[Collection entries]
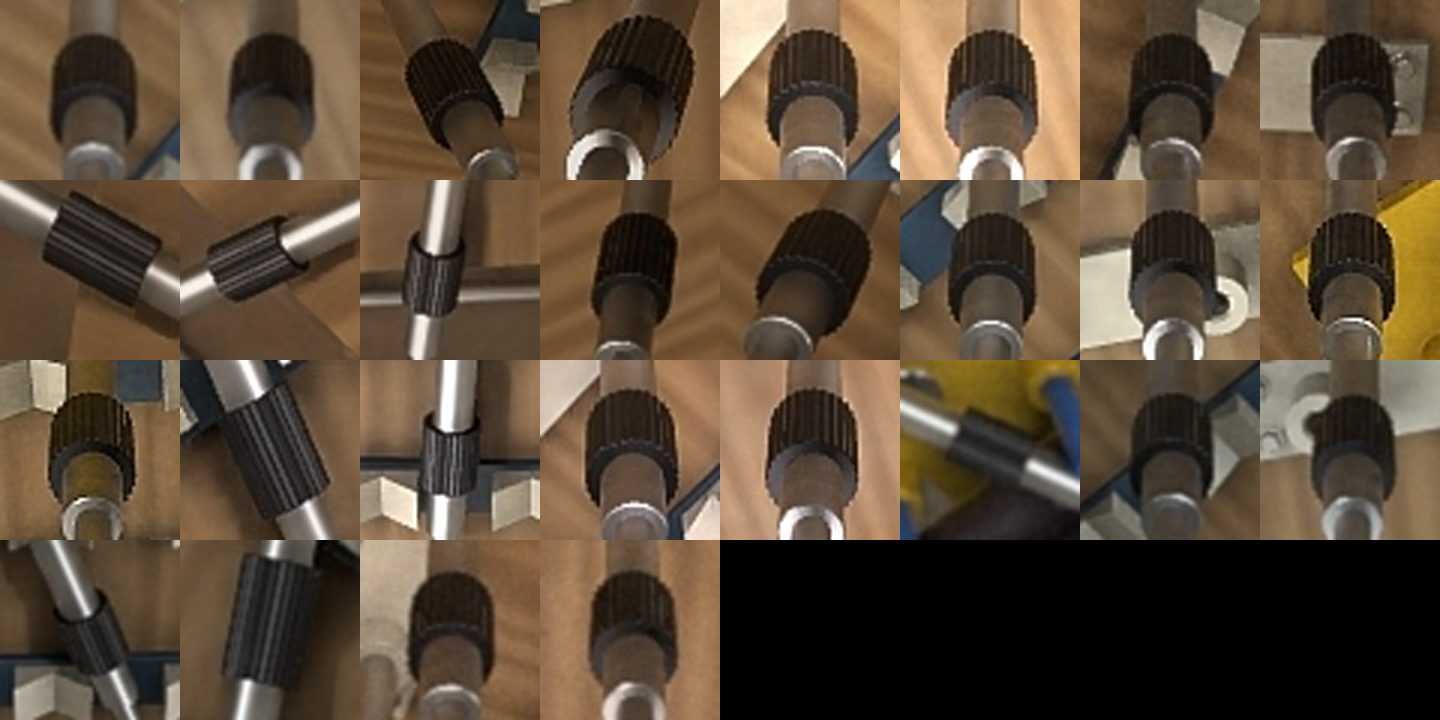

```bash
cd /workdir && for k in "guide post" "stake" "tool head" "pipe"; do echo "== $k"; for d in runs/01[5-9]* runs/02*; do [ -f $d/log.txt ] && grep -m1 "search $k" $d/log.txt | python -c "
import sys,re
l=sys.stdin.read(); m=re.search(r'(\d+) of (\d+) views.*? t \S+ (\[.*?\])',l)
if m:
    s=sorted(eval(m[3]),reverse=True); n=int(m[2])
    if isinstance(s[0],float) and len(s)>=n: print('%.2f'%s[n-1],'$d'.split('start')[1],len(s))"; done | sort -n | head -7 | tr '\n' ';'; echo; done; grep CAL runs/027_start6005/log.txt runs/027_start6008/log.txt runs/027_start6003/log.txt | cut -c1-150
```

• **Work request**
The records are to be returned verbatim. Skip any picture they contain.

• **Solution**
```bash
cd /workdir && for k in "guide post" "stake" "tool head" "pipe"; do echo "== $k"; for d in runs/01[5-9]* runs/02*; do [ -f $d/log.txt ] && grep -m1 "search $k" $d/log.txt | python -c "
import sys,re
l=sys.stdin.read(); m=re.search(r'(\d+) of (\d+) views.*? t \S+ (\[.*?\])',l)
if m:
    s=sorted(eval(m[3]),reverse=True); n=int(m[2])
    if isinstance(s[0],float) and len(s)>=n: print('%.2f'%s[n-1],'$d'.split('start')[1],len(s))"; done | sort -n | head -7 | tr '\n' ';'; echo; done; grep CAL runs/027_start6005/log.txt runs/027_start6008/log.txt runs/027_start6003/log.txt | cut -c1-150
```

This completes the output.